The arrest and detention of Alhaji King Babatunde Ayinla Nurudeen Olasunkanmi Omidina, aka Baba Suwe, on October 12 2011, has continued to generate headlines. The National Drug Law Enforcement Agency (NDLEA) arrested Baba Suwe, who was on his way to Paris, after its scanner at the Ikeja airport allegedly showed that the popular Yoruba actor had ingested a large quantity of a substance suspected to be narcotics. Though Baba Suwe is said to have defecated several times since his arrest, he has reportedly not excreted any hard drugs. NDLEA said it remained convinced that Baba Suwe would eventually do so. An Ikeja High Court has ordered that Baba Suwe must be released on November 4 2011 if no drug is found in his body.
The Baba Suwe saga is a clear demonstration of how an issue that would, in other climes, be simple and straightforward, could become extremely complicated, even intractable, when it interfaces with what is often called the ‘Nigerian factor’. Both Baba Suwe and the NDLEA have questions to answer: For Baba Suwe, how come the scanning machine, whose reliability appeared to have been established beyond doubt over the years, found traces of substances suspected to be hard drugs in his stomach? Is it true that another scanner at the Lagos State University Teaching Hospital confirmed that substances suspected to be hard drugs were actually lodged in the actor’s stomach? Is it true, as claimed by NDLEA and confirmed by the Vanguard of October 26 2011, that the anti-narcotics agency’s offer for the comedian to be released to his family and lawyers for an independent scanning was not taken up? And for the NDLEA, is there really no other way in this modern age to prove that a substance suspected to be hard drugs was lodged in the actor’s stomach than to wait for him for over two weeks to excrete it out? How would a similar case have been resolved in say the United Kingdom or the USA?

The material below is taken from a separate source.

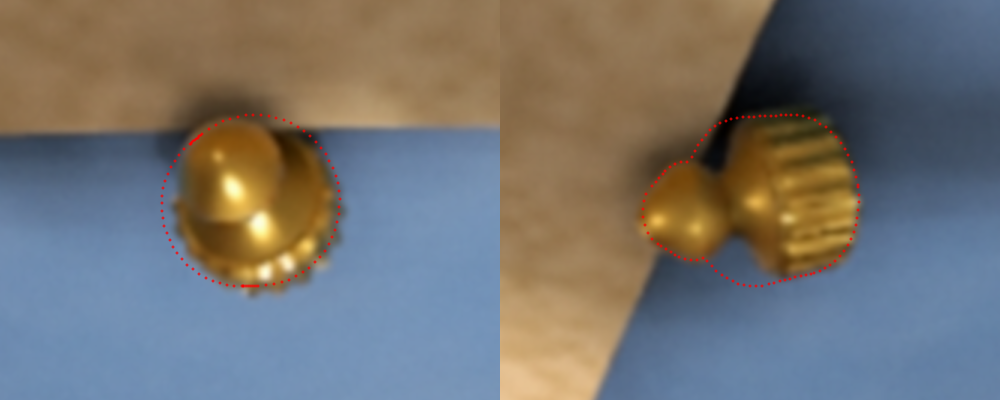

The tales surrounding the arrest and detention of Baba Suwe confirm what we already know about Nigerians – that we may lack everything but never a fertile imagination. Nigerians, no matter their vocations and stations in life, seem to have ready explanations for any issue – be it nuclear physics, landing in the moon or why Okada riders do not want to wear helmets. Problem is that some of these opinions, usually presented as facts obtained from authoritative sources, when repeated often enough through the grapevines and occasionally in the broadsheets, begin to sound like truth, or at best make the search for the truth more arduous. In the Baba Suwe saga there are those who swear that the actor had since defecated out the hard drugs but had bribed his way out of trouble. Others swear that he had used a powerful juju to hide the drug in his system. Yet others allege that he was a victim of a frame-up gone awry, and that the NDLEA is bidding an opportune moment to plant hard drugs it will claim was excreted by the actor. An additional twist was added to the competing tales when an online weblog (saharareporters.com) reported that Dr. Subhash Vijayvargiya, the consultant radiologist at the Lagos State University Teaching Hospital who carried out the CT-scan for NDLEA, is an ex-convict in India who was “sentenced to three years in prison and fined 5,000 Rupees in 2007 after Indian authorities found out his centre had no records of any kind regarding existence and maintenance records of ultrasound machine.”
One of the consequences of these tales is that no matter how the saga ends, many people will remain sceptical. ThisDay’s editorial of October 24 2011 captured the cynicism that will certainly accompany whichever way the saga ends: “If at the end of this show of shame, NDLEA comes forward with some substances allegedly excreted by Baba Suwe, we will recommend a second opinion. Indeed a DNA test should be conducted to confirm that whatever the NDLEA brings forth actually came from inside Baba Suwe as it is most likely that some unscrupulous, overzealous Agency officials in a face-saving move could ‘manufacture’ evidence to prove their case.”
Another issue that the Baba Suwe saga revealed is that while in most parts of the world, the State increases its legitimacy any time it punishes members of the elite or high profile individuals like Baba Suwe, the same rule may not apply in Nigeria. In fact, in a polarised, multi-ethnic and low trust society like ours, while everyone agrees that the State should be firm, any attempt by the State to be as firm as theoretically demanded by the citizens paradoxically increases the suspicion with which it is viewed by some people. This means in essence that some of the incompetence we see in public officials may be deliberate ‘self-censorship’ as doing their jobs as they ought to may have unpalatable consequences for them.